Seemed like my lucky day had come. I could hear his voice coming from the open door. And by the sounds of it, his voice was having a heated conversation with … uh-oh. There could only be one girl that fierce.
“I need you to do me a favour and put in a good word for me with Victor Zhang.”
“Seriously? Why don’t you ask him to the ball yourself?”
“Because I want
him
to ask
me
. And I don’t want him to ask Valerie or Florence instead. Look, maybe I can help you with Rebecca.”
I could hear the distain in her voice when she said “Rebecca”.
“This is all too hard. Stuff it. Why don’t I ask you to the ball instead?”
“Yes, I would be flattered, Michael,” replied Nancy. “If I found you mildly attractive. And don’t just ask me just ’cos I’m Asian too. Ask someone you actually
like
.”
“Um, hello,” I said, tapping my knuckles against the door.
The two of them stopped fighting and turned to me in surprise.
“Far out, who is she?” asked Logan, walking up to and surveying Nancy. She was wearing a pair of horn-rimmed glasses and had pulled her hair into a big black bouffant. “Is she from the Fifties?”
“Sorry if I interrupted anything,” I said. “Feel free to carry on.”
Nancy folded her arms. Michael smiled at me and I was instantly suspicious, as I was suspicious of all boys who smiled at me, which prior to this was … zero.
“We’ll all friends here, right, Nancy Pants?” I grinned.
Oops. I didn’t mean to say that last bit out aloud.
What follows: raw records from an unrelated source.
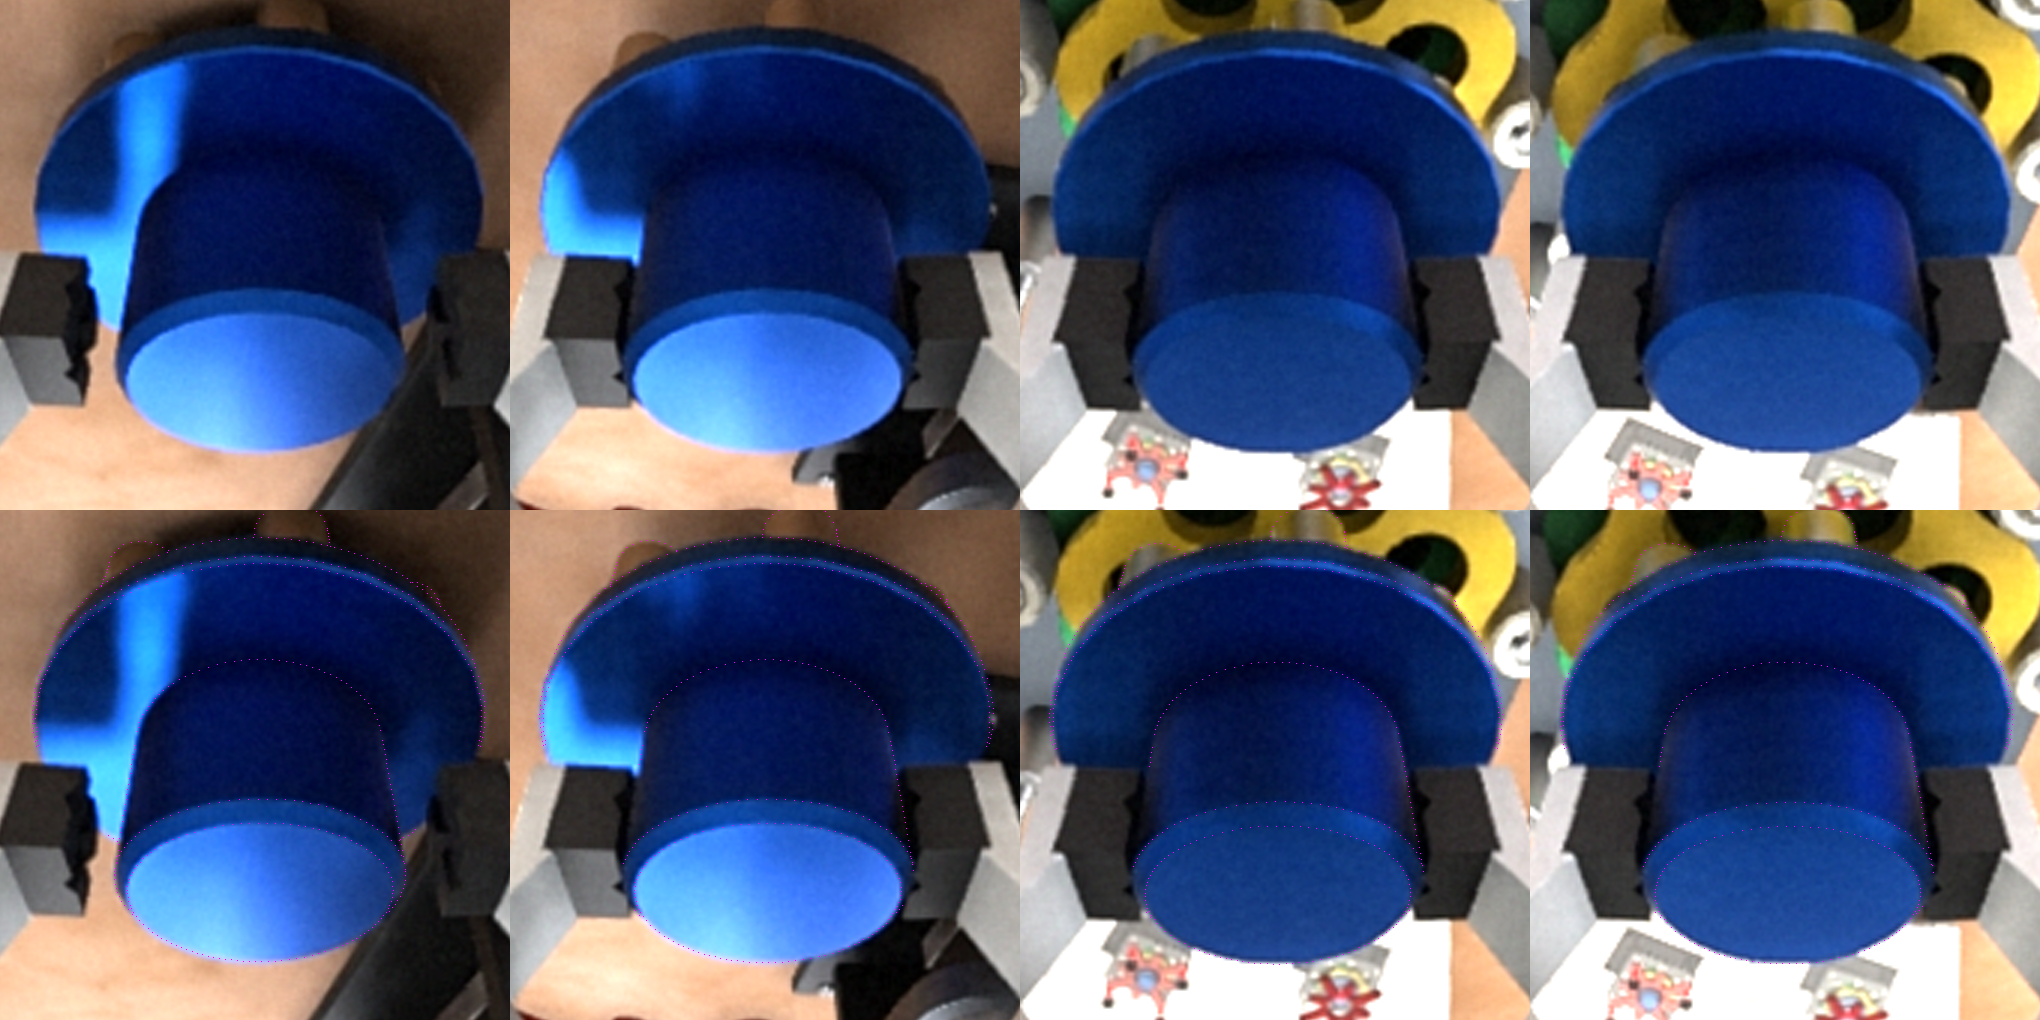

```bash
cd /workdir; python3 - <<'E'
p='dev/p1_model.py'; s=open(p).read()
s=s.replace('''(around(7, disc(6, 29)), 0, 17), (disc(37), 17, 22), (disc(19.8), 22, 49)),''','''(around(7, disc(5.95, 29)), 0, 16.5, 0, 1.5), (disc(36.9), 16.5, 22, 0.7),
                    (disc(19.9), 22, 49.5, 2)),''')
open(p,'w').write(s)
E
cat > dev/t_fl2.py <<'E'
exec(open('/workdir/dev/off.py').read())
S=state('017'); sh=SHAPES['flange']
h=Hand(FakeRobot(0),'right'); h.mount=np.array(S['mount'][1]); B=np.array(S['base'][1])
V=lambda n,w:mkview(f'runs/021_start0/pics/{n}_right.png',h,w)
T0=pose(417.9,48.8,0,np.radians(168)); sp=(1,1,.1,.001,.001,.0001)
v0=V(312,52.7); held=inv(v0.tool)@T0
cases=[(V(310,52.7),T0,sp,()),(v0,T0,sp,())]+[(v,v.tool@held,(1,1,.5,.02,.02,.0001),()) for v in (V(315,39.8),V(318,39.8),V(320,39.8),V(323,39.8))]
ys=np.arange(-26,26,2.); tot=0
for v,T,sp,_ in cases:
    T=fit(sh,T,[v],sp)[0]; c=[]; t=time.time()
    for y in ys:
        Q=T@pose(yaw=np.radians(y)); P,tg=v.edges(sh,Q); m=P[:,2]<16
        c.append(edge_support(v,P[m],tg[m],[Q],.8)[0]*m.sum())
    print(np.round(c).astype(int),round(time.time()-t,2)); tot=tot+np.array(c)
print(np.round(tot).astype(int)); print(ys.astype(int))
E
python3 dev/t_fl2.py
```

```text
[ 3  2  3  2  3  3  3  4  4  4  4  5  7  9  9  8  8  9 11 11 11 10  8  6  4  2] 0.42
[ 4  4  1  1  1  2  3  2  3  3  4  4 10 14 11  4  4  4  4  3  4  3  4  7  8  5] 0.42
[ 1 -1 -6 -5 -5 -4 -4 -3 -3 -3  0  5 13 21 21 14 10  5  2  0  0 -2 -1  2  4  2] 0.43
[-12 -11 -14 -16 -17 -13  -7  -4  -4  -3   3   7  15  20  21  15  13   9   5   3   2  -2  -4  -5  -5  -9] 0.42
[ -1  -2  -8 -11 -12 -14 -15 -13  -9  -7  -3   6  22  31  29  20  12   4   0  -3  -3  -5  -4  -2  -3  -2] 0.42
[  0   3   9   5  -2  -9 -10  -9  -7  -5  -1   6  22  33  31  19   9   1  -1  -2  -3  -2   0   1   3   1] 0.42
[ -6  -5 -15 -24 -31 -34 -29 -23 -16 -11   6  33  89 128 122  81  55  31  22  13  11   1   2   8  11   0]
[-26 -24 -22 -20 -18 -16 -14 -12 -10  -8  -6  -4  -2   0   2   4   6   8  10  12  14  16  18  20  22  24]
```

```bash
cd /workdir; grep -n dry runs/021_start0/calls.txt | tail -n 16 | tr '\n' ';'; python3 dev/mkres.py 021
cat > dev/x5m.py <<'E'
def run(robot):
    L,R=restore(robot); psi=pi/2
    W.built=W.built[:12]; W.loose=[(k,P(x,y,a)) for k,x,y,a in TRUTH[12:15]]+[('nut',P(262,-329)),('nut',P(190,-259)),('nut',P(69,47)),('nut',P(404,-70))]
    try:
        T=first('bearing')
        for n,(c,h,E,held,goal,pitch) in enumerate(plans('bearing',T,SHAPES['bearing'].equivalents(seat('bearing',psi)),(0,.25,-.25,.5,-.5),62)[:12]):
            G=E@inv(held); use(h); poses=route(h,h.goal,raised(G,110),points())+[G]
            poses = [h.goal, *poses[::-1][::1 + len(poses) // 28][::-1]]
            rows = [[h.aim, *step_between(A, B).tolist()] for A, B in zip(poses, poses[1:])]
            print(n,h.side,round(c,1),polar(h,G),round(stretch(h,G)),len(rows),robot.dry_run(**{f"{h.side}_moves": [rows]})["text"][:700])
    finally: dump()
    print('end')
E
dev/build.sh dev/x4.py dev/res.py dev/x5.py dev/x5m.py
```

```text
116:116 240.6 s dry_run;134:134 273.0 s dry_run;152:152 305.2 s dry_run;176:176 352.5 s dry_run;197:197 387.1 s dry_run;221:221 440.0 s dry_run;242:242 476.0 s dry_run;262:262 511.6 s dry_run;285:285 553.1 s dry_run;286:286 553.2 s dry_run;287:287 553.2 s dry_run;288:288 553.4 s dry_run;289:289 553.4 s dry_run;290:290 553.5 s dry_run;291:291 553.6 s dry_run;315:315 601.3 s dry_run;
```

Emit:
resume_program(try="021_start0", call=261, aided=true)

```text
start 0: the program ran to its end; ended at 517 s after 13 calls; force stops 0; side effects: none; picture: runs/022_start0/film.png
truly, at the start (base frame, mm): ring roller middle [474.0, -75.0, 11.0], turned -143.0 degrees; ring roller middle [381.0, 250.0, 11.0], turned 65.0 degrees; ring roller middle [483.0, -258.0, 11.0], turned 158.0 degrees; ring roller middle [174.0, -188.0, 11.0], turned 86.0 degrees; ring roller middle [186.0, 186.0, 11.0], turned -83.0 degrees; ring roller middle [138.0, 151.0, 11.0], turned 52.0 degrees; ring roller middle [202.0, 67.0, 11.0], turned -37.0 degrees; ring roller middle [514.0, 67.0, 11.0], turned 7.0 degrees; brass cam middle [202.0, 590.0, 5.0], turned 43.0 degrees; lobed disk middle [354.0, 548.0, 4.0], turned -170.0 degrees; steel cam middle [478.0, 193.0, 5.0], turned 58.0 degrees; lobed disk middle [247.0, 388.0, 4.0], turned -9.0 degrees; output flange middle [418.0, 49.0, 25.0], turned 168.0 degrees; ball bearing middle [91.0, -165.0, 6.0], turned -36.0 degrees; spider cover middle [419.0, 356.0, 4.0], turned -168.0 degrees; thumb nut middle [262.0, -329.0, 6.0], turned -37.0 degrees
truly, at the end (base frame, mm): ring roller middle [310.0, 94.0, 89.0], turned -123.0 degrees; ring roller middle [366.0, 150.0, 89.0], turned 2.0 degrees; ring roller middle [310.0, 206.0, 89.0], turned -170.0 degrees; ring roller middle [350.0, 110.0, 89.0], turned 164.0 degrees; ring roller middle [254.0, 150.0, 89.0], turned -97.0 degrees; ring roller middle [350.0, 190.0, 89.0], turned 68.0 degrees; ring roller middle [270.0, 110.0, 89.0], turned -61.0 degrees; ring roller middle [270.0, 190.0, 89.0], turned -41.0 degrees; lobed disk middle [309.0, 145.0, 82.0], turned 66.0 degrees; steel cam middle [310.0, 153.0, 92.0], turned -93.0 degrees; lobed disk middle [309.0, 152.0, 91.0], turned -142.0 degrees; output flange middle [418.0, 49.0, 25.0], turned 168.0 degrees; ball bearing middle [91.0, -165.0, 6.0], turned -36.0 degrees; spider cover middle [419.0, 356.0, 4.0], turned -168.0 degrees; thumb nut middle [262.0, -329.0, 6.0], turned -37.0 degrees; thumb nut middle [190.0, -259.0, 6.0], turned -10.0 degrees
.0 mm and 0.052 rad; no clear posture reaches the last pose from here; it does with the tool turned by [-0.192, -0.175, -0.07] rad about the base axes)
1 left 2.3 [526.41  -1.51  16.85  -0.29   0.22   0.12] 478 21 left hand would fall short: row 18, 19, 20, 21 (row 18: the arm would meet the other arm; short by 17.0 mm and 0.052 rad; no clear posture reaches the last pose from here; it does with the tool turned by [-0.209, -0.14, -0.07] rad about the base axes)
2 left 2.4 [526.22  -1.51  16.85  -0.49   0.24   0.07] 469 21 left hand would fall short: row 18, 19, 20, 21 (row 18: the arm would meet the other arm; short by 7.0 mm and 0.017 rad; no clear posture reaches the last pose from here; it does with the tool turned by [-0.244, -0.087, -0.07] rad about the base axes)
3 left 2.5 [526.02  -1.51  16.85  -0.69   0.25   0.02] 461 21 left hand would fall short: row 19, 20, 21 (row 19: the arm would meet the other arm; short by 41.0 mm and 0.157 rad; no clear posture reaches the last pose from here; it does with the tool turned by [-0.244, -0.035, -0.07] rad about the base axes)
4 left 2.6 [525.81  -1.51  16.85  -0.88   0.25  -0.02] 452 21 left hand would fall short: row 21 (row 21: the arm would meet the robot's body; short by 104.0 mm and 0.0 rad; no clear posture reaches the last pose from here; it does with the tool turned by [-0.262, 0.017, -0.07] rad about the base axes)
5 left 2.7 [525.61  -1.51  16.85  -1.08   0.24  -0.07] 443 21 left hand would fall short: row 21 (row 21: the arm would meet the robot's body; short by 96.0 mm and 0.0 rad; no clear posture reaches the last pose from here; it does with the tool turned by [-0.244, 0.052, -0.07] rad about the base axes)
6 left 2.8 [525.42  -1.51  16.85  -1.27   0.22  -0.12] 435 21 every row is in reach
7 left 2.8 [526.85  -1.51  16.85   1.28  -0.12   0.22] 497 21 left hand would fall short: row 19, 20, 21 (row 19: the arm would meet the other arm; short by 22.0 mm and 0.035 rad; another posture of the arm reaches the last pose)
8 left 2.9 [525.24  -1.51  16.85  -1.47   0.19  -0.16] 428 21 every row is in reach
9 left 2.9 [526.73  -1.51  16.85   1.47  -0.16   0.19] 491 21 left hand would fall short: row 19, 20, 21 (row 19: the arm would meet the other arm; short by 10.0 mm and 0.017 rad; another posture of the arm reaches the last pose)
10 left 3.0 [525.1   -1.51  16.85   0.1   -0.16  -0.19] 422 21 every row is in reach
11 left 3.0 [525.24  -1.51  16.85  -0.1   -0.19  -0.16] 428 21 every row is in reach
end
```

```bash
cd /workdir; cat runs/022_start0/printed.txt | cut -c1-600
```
It just came out. Maybe Logan wasn’t the only invisible one. Maybe I was tired of being unseen and unheard and I wanted it all to come out, just so I could see what kind of person I really was.
“Ugh,” said Nancy. And that was it. She was lost for words.
“Amy,” said Michael eagerly, rubbing his hands. “Um, I want to know if we’re still okay … from last time.”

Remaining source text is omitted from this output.